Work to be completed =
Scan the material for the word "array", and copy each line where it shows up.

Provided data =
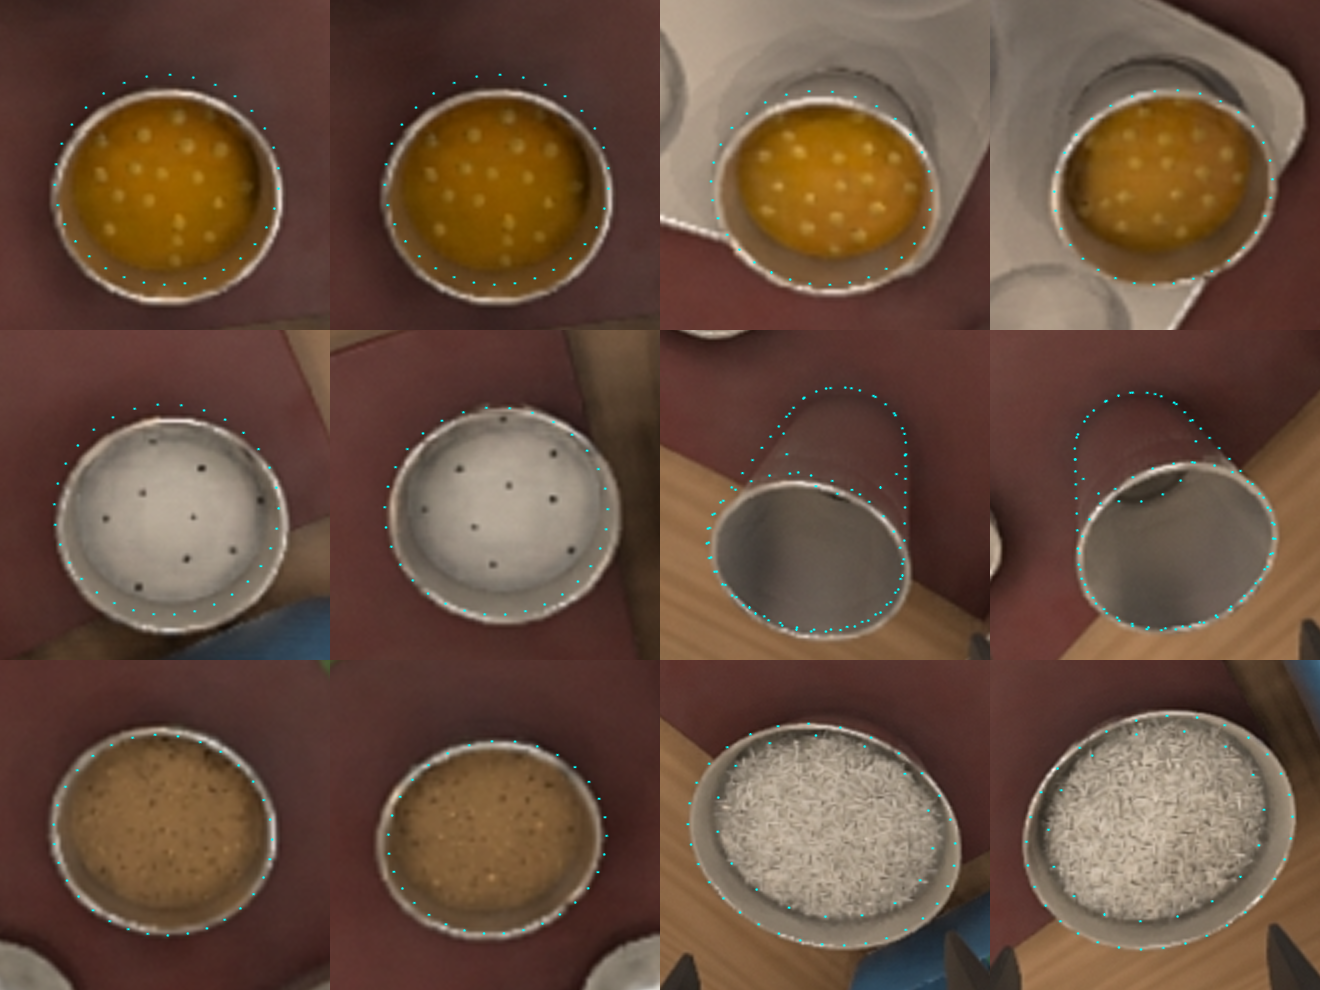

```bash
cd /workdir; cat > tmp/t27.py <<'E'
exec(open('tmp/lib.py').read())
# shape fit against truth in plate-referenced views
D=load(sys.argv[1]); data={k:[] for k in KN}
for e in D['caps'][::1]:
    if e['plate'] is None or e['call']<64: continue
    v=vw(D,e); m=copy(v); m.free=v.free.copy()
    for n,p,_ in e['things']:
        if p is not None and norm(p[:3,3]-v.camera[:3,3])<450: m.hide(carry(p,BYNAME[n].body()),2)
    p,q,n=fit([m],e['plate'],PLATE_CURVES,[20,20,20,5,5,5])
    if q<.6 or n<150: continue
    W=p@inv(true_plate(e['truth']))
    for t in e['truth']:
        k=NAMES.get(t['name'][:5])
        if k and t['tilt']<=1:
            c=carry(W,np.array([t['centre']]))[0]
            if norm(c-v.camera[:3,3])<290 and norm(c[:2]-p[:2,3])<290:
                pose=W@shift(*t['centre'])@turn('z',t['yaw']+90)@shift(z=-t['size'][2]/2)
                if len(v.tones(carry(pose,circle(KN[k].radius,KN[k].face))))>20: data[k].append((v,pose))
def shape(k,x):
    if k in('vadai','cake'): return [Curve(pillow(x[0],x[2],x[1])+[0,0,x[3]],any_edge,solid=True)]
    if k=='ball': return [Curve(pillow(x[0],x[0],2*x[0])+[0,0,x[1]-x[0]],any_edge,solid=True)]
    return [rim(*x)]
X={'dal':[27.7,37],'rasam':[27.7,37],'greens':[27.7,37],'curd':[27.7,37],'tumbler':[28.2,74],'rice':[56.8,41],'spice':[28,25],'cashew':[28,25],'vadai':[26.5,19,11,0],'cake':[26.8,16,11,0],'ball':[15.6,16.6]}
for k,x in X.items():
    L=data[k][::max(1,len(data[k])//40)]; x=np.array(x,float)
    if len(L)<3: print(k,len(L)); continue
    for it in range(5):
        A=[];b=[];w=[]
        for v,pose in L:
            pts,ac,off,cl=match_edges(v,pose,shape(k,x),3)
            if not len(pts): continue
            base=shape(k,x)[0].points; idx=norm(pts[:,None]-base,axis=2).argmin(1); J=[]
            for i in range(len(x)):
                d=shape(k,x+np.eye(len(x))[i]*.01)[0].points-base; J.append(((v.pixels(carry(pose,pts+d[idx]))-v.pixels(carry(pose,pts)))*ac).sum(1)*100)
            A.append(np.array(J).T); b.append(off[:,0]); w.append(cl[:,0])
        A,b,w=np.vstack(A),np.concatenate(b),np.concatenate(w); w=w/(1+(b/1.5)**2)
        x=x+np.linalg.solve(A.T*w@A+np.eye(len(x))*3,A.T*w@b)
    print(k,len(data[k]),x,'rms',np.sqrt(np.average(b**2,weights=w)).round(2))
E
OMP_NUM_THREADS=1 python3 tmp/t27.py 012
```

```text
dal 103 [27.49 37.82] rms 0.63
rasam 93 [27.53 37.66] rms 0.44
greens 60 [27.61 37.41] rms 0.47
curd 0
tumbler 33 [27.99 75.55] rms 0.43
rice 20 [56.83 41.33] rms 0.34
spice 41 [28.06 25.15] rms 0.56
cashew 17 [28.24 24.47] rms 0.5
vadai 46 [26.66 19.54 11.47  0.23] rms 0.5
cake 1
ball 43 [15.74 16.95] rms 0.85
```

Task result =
            c=carry(W,np.array([t['centre']]))[0]
    L=data[k][::max(1,len(data[k])//40)]; x=np.array(x,float)
            A.append(np.array(J).T); b.append(off[:,0]); w.append(cl[:,0])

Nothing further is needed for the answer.